Menuju konten utama

Sekjen PDIP: Jika Tak Ada GBHN, Ibu Kota Bisa Pindah ke Wonosari

Hasto mengatakan, PDI Perjuangan tengah melobi agar rencana menghidupkan kembali GBHN bisa didukung semua pihak.

Sekjen PDIP: Jika Tak Ada GBHN, Ibu Kota Bisa Pindah ke Wonosari
Sekretaris Jenderal DPP PDI Perjuangan, Hasto Kristiyanto, pada diskusi di kantor DPP PDI Perjuangan, Mentang, Jakarta, Senin (5/8/2019). Antaranews/Riza Harahap

tirto.id - Sekjen PDI Perjuangan Hasto Kristiyanto mengatakan Garis-Garis Besar Haluan Negara (GBHN) penting dihidupkan kembali untuk mendukung rencana pemindahan ibu kota dari Jakarta ke Kalimantan seperti yang digagas Presiden Jokowi. Apabila tidak ada GBHN, Hasto khawatir nantinya rencana pemindahan ibu kota ke Kalimantan bisa berubah.

"Kalau tidak ada haluan negara, 2024 presidennya ganti tiba-tiba ibu kota negara dipindahkan ke Wonosari Gunung Kidul sana," kata Hasto di daerah Kebayoran Baru, Jakarta, Sabtu (17/8/2019).

Menurut Hasto, GBHN diperlukan untuk menentukan perencanaan pembangunan bangsa.

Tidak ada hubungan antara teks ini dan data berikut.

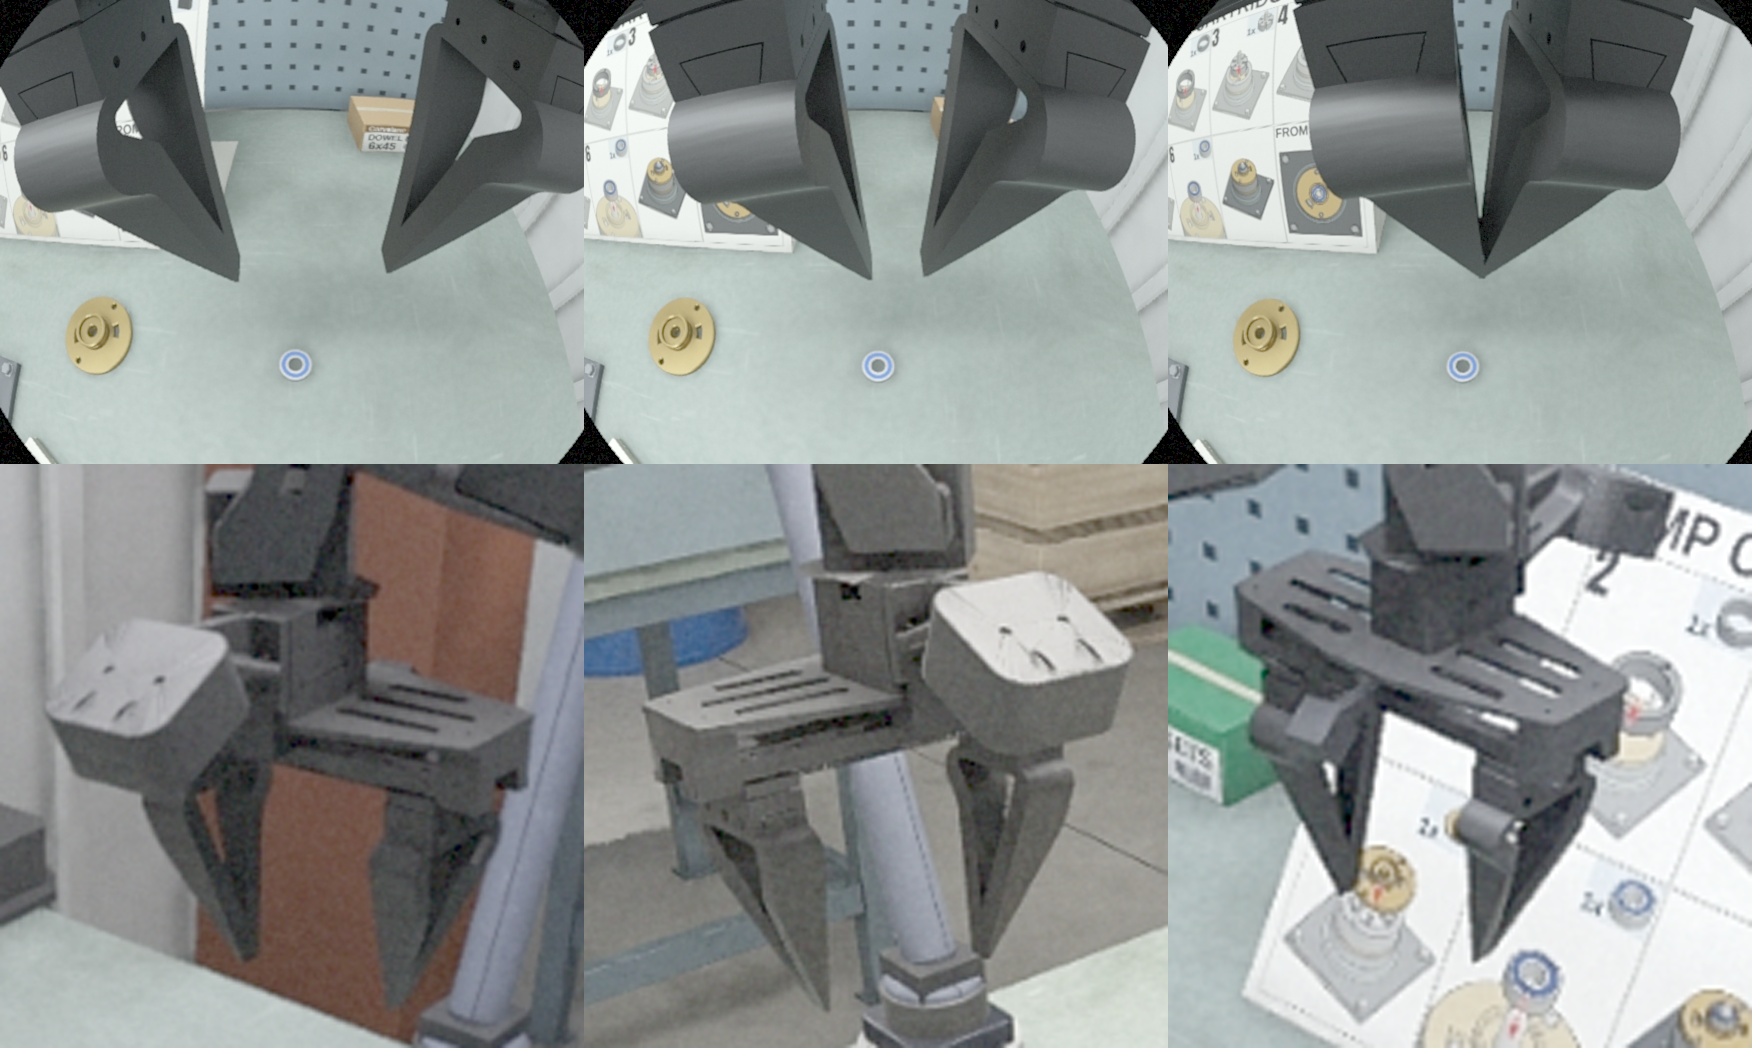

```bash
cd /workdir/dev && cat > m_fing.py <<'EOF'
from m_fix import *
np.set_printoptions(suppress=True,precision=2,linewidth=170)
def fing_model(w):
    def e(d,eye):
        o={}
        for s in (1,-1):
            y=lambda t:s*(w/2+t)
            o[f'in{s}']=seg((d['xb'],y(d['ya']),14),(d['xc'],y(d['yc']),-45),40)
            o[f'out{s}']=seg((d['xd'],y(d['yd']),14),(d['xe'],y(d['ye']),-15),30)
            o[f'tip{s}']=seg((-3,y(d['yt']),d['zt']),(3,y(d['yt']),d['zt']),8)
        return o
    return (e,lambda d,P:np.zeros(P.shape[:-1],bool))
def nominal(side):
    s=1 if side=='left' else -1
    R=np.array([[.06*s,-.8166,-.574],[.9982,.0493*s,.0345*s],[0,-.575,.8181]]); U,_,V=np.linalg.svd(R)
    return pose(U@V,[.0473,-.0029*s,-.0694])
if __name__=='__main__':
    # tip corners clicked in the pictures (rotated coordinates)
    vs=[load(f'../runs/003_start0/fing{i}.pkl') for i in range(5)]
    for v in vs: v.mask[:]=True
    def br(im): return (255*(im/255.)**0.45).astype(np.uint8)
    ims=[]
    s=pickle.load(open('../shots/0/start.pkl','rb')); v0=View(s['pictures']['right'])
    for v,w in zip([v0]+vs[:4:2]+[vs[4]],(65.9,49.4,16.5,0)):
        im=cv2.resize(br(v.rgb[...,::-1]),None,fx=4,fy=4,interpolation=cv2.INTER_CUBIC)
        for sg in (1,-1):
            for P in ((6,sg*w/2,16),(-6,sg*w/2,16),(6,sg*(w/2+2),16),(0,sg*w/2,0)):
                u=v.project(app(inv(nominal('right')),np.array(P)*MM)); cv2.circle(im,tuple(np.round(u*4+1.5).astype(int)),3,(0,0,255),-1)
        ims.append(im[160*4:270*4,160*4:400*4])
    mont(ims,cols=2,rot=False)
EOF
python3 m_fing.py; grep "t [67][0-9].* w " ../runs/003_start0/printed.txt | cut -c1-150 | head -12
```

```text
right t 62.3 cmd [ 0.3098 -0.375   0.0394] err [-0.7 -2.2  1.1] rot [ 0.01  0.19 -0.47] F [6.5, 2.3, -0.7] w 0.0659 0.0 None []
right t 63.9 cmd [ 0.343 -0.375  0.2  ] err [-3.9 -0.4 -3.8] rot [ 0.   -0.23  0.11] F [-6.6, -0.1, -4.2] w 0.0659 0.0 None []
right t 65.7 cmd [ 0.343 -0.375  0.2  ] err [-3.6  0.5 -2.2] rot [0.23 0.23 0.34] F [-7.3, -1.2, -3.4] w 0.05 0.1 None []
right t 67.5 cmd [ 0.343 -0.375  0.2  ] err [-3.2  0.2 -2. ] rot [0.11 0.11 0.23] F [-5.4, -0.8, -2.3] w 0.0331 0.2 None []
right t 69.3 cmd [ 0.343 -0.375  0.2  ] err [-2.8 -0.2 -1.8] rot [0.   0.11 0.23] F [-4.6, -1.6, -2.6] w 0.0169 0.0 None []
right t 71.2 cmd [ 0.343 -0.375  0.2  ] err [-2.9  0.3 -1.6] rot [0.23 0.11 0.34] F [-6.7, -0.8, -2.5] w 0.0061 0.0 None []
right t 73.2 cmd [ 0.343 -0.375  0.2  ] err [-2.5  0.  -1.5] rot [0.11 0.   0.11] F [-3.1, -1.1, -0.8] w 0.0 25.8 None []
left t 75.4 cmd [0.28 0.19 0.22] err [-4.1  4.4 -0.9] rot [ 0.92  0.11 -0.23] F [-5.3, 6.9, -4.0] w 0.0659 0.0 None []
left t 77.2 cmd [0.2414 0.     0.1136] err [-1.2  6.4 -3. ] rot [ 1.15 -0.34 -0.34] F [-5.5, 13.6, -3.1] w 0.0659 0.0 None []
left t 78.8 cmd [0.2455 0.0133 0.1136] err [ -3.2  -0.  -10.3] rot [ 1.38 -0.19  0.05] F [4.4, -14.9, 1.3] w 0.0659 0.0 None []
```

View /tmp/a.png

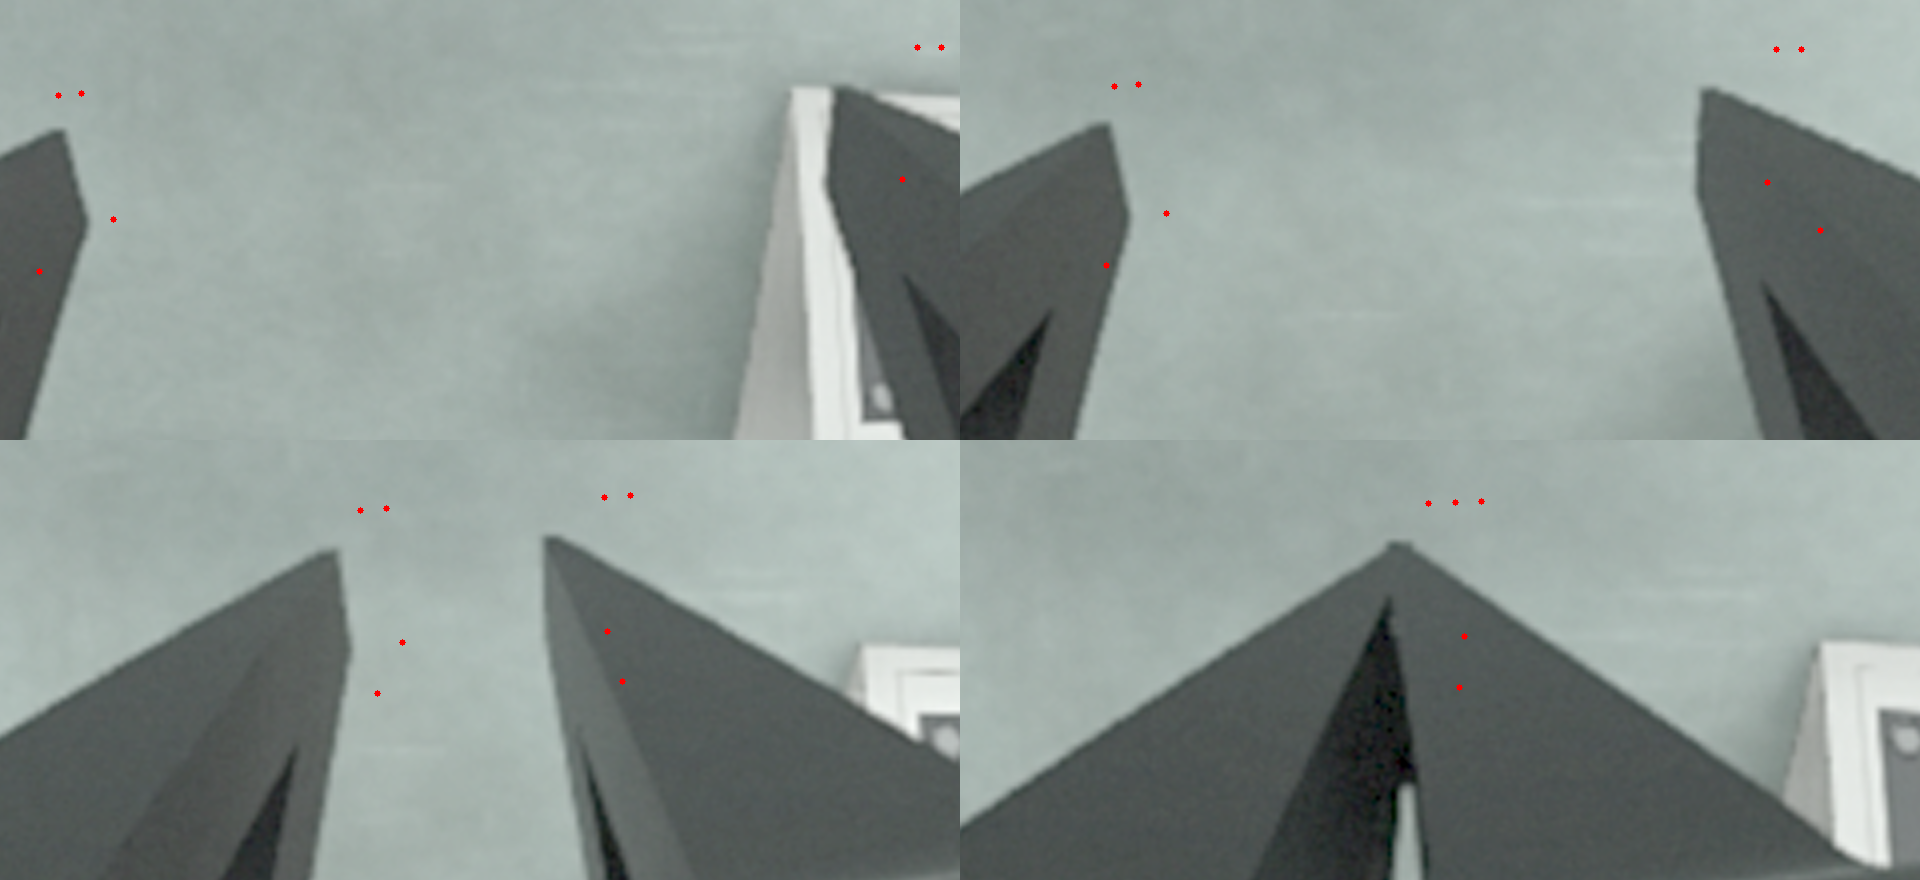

Sebab, menurut Hasto, GBHN bisa membuat perencanaan lokasi daerah yang bisa ditentukan sebagai sumber pangan dan pusat pertahanan industri Indonesia.

"Pak Jokowi telah mencanangkan Kalimantan sebagai ibu kota negara. Ini sebuah keputusan strategis atas kesadaran geopolitik geostrategis berjangka panjang. 50, 100 tahun, bahkan lebih. Ini kesadaran indonesia sebagai poros maritim dunia," kata Hasto.

Hasto mengatakan, PDI Perjuangan tengah melobi agar rencana menghidupkan kembali GBHN bisa didukung semua pihak. Sebab, ia yakin GBHN bisa digunakan untuk membangun bangsa.

"Mohon doanya kita akan gerus melakukan lobi-lobi politik sehingga amandemen terbatas benar-benar diartikan kepada tujuan nasional kita pentingnya haluan negara agar kita konsisten dalam berkemajuan membangun masa depan kita," kata Hasto.

Sebelumnya, Wakil Ketua Dewan Pembina Partai Golkar, Akbar Tanjung menolak dengan tegas rencana menghidupkan kembali GBHN. Menurut dia, perencanaan pembangunan tidak bertentangan dengan UU. Oleh sebab itu, GBHN tidak diperlukan.

"Tidak perlu kita bikin satu perubahan yang kemudian memberi tempat kepada adanya GBHN. Apalagi kemudian menjadikan MPR sebagai lembaga tertinggi negara, sebagaimana pada masa sebelum adanya amandemen," ucap Akbar.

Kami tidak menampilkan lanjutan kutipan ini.